At first, people observed Mother's Day by attending church, writing letters to their mothers, and eventually, by sending cards, presents, and flowers. With the increasing gift-giving activity associated with Mother's Day, Anna Jarvis became enraged. She believed that the day's sentiment was being sacrificed at the expense of greed and profit. In 1923 she filed a lawsuit to stop a Mother's Day festival, and was even arrested for disturbing the peace at a convention selling carnations for a war mother's group. Before her death in 1948, Jarvis is said to have confessed that she regretted ever starting the mother's day tradition.
Despite Jarvis's misgivings, Mother's Day has flourished in the United States. In fact, the second Sunday of May has become the most popular day of the year to dine out, and telephone lines record their highest traffic, as sons and daughters everywhere take advantage of this day to honor and to express appreciation of their mothers.
JULIA WARD HOWE
In the United States, Julia Ward Howe suggested the idea of Mother's Day in 1872.
She wrote her Mother's Day Proclamation in 1870.
Julia Ward Howe, a Boston poet, pacifist, suffragist, and author of the lyrics to the "Battle Hymn of the Republic," organized a day encouraging mothers to rally for peace, since she believed they bore the loss of human life more harshly than anyone else.
THE FIRST MOTHER'S DAY
The first Mother's Day observance was a church service honoring Mrs. Anna Reese Jarvis, held at Anna Jarvis's request in Grafton, West Virginia, and in Philadelphia, Pennsylvania, on May 10, 1908.
Carnations, her mother's favorite flowers, were supplied at that first service by Miss Jarvis. White carnations were chosen because they represented the sweetness, purity and endurance of mother love. Red carnations, in time, became the symbol of a living mother. White ones now signify that one's mother has died.
The House of Representatives in May, 1913, unanimously adopted a resolution requesting the President, his Cabinet, members of Congress, and all officials of the federal government to wear a white carnation on Mother's Day. Congress passed another Joint Resolution May 8, 1914, designating the second Sunday in May as Mother's Day. The U.S. flag is to be displayed on government buildings and at people's homes "as a public expression of our love and reverence for the mothers of our country." President Woodrow Wilson issued the first proclamation making Mother's Day an official national holiday.
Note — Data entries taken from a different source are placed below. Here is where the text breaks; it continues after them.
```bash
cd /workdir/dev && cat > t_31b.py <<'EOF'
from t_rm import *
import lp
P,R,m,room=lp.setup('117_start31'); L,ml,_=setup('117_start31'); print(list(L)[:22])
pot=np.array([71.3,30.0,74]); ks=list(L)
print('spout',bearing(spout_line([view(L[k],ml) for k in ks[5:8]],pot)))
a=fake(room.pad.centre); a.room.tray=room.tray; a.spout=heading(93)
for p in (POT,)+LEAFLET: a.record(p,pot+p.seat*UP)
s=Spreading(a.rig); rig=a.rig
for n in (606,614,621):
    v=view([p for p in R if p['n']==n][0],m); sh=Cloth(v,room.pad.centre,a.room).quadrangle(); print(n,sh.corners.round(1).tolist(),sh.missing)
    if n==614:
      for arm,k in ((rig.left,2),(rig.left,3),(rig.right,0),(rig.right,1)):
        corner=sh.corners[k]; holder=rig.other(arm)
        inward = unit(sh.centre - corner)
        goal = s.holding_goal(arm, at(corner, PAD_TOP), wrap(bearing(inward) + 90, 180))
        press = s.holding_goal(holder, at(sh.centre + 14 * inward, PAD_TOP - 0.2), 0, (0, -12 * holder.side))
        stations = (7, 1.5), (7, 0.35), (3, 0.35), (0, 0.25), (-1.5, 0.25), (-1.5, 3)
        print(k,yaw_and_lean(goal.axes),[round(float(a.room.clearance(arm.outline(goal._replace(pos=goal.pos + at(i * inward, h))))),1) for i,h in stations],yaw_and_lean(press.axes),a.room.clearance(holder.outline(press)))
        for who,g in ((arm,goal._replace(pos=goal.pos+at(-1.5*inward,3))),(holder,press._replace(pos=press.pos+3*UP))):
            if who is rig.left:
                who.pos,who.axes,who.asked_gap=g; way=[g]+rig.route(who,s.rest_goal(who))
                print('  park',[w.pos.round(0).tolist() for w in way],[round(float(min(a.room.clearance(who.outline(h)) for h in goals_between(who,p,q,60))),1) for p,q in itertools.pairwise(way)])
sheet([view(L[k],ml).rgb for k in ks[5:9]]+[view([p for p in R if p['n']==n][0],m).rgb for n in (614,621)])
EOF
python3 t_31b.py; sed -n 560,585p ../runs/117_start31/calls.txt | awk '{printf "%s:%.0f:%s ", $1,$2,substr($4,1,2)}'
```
On May 13, 1877, the second Sunday of the month, Juliet Calhoun Blakeley stepped into the pulpit of the Methodist-Episcopal Church and completed the sermon for the Reverand Myron Daughterty.
According to local legend, Daughterty was distraught because an anti-temperance group had forced his son to spend the night in a saloon.
Proud of their mother's achievement, Charles and Moses Blakeley encouraged other to pay tribute to their mothers.
In the 1880's the Albion Methodist church began celebrating Mother's Day in Blakeley's honor.
OTHER MOTHER'S DAY OBSERVANCES
The first Mother's Day proclamation was issued by the governor of West Virginia in 1910. Oklahoma celebrated Mother's Day that year as well. By 1911 every state had its own observances. By then other areas celebrating Mother's Day included Mexico, Canada, China, Japan, South America and Africa. The Mother's Day International Association was incorporated on December 12, 1912, with the purpose of furthering meaningful observations of Mother's Day.
Mother's Day is celebrated in many countries, including the United Kingdom, the United States, Denmark, Finland, Italy, Turkey, Australia, Mexico, Canada, China, Japan and Belgium. The day is used by children and husbands to honor mothers and grandmothers for all that they do in raising children.